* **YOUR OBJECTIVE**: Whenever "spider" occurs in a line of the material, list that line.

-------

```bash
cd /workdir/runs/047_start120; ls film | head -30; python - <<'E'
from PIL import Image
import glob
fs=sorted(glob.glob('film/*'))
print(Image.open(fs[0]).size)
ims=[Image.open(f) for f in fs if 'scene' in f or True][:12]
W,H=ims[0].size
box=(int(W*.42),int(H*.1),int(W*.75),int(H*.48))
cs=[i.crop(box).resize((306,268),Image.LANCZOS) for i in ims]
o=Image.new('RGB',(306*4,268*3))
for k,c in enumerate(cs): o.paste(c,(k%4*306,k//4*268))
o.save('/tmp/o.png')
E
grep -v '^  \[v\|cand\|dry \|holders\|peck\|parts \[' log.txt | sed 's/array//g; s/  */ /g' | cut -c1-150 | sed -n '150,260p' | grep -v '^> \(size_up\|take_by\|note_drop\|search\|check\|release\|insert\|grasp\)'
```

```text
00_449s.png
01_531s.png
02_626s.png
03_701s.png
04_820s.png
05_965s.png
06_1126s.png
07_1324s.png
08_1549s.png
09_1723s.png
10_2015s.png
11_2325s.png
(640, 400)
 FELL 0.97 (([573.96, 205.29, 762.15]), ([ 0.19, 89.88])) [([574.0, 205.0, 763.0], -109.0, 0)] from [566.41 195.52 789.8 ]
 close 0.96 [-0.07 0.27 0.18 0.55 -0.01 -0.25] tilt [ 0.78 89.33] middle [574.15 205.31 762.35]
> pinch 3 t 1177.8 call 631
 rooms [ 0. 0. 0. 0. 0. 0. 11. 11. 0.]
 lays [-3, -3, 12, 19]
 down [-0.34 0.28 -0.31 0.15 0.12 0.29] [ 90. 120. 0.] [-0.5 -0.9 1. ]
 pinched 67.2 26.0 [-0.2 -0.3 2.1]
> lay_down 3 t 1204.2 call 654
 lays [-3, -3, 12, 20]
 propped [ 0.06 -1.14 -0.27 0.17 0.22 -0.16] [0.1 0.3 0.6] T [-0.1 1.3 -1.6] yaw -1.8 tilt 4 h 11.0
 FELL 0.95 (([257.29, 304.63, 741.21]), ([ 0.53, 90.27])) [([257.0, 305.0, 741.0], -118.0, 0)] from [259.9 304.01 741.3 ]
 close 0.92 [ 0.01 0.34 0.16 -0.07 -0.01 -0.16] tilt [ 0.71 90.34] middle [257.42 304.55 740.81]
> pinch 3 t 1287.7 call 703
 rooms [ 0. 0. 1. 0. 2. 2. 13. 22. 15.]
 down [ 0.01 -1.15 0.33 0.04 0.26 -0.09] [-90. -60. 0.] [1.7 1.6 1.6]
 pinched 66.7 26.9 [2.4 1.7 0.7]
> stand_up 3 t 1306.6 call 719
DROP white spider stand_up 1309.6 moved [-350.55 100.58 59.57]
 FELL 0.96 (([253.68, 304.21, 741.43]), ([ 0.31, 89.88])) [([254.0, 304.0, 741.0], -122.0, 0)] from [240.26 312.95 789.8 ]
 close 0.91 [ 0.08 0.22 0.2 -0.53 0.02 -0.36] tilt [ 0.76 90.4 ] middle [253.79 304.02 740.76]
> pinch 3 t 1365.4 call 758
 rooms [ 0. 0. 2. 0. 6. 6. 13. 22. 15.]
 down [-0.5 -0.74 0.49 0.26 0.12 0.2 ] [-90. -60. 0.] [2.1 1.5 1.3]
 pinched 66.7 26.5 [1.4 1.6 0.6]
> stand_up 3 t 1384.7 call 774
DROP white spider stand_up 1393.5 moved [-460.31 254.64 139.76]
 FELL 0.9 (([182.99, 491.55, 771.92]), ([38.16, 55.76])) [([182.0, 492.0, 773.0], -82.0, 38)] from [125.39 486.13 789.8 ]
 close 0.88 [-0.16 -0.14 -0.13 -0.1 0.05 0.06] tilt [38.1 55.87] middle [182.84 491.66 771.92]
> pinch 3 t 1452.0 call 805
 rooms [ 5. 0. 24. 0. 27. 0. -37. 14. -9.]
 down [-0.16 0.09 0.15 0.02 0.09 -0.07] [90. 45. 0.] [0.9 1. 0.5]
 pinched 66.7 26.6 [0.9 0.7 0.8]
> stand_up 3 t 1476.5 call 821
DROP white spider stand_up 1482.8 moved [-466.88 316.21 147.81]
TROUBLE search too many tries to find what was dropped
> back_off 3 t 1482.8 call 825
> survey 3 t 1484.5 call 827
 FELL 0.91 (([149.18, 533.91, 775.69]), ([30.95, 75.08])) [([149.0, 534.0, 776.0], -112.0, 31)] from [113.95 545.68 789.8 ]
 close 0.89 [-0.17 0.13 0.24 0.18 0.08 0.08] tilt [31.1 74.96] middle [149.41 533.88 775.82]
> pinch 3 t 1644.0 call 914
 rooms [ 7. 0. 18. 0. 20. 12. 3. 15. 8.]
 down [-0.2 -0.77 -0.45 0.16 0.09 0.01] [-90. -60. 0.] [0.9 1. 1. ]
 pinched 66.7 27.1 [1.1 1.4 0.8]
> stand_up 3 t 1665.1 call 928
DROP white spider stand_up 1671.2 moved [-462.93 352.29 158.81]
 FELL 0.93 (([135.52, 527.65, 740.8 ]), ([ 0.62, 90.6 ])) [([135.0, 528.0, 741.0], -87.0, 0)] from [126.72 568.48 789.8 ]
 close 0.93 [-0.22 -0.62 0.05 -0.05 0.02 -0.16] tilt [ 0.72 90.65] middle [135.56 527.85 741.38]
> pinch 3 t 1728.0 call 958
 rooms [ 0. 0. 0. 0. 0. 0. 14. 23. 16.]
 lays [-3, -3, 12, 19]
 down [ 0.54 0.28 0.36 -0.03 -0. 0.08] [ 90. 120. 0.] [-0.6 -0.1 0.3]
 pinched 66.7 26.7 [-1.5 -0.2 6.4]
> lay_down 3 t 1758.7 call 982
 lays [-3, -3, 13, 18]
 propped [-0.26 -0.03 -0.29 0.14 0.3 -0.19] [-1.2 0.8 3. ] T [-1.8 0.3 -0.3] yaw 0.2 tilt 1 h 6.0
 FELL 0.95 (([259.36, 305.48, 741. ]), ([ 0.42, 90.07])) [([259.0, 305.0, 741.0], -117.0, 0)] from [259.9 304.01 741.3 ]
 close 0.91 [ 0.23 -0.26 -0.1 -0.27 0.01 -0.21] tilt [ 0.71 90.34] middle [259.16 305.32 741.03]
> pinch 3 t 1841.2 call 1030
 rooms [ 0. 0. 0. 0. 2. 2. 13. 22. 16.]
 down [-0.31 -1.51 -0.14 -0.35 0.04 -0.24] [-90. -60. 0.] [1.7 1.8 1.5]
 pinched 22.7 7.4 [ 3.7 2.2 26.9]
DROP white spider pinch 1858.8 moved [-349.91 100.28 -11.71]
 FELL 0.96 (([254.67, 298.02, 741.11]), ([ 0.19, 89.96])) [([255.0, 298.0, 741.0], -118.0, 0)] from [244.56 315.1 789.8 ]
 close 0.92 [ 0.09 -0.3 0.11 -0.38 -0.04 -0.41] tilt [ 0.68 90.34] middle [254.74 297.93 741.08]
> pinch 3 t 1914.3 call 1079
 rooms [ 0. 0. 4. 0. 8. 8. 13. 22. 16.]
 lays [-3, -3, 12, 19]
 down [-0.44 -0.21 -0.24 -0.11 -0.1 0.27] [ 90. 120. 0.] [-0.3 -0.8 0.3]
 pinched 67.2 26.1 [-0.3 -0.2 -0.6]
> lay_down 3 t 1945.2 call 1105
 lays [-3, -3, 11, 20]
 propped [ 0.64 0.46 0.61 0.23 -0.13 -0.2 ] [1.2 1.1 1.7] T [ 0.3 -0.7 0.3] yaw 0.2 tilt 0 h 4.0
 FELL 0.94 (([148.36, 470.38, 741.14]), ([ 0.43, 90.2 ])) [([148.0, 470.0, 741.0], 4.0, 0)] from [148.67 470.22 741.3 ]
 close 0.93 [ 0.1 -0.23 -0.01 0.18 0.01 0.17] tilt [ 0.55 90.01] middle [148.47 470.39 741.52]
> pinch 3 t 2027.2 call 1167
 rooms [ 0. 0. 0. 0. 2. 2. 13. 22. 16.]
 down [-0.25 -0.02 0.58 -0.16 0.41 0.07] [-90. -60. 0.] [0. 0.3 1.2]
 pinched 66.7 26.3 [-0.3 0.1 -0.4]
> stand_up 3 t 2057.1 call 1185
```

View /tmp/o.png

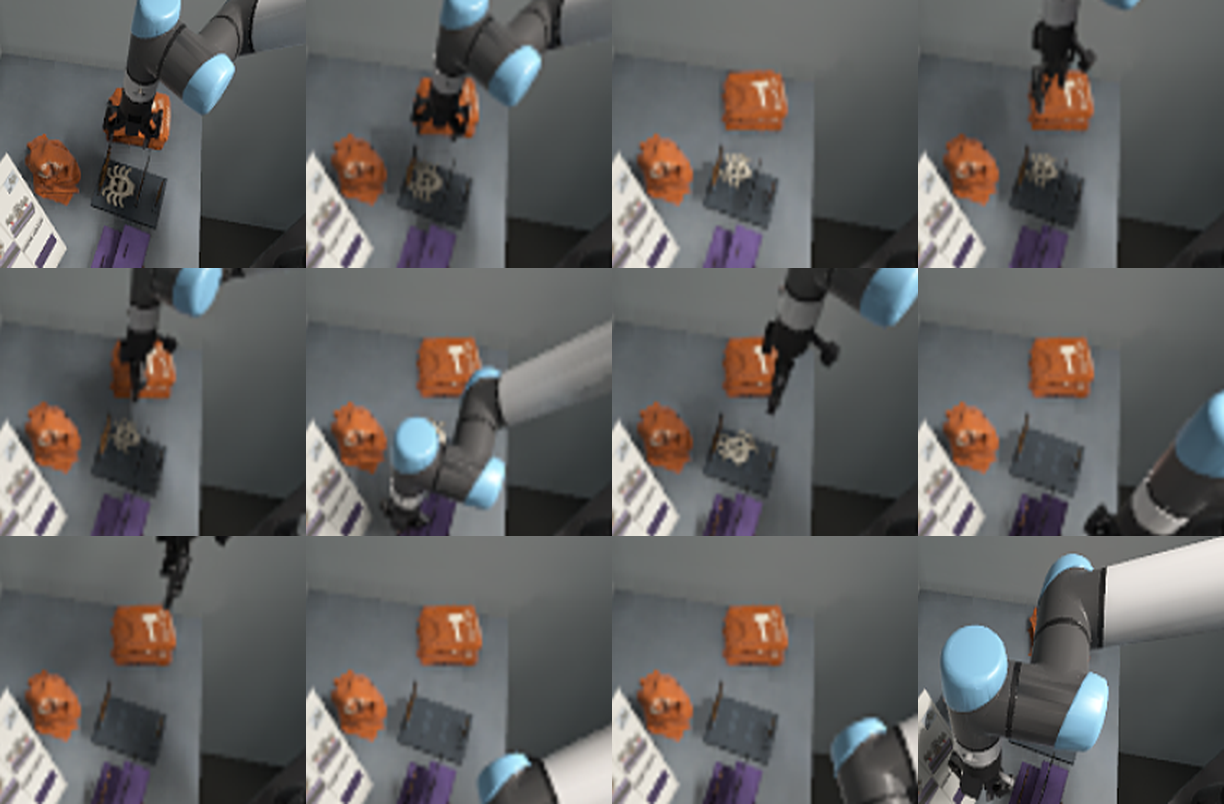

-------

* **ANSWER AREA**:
DROP white spider stand_up 1309.6 moved [-350.55 100.58 59.57]
DROP white spider stand_up 1393.5 moved [-460.31 254.64 139.76]
DROP white spider stand_up 1482.8 moved [-466.88 316.21 147.81]
DROP white spider stand_up 1671.2 moved [-462.93 352.29 158.81]
DROP white spider pinch 1858.8 moved [-349.91 100.28 -11.71]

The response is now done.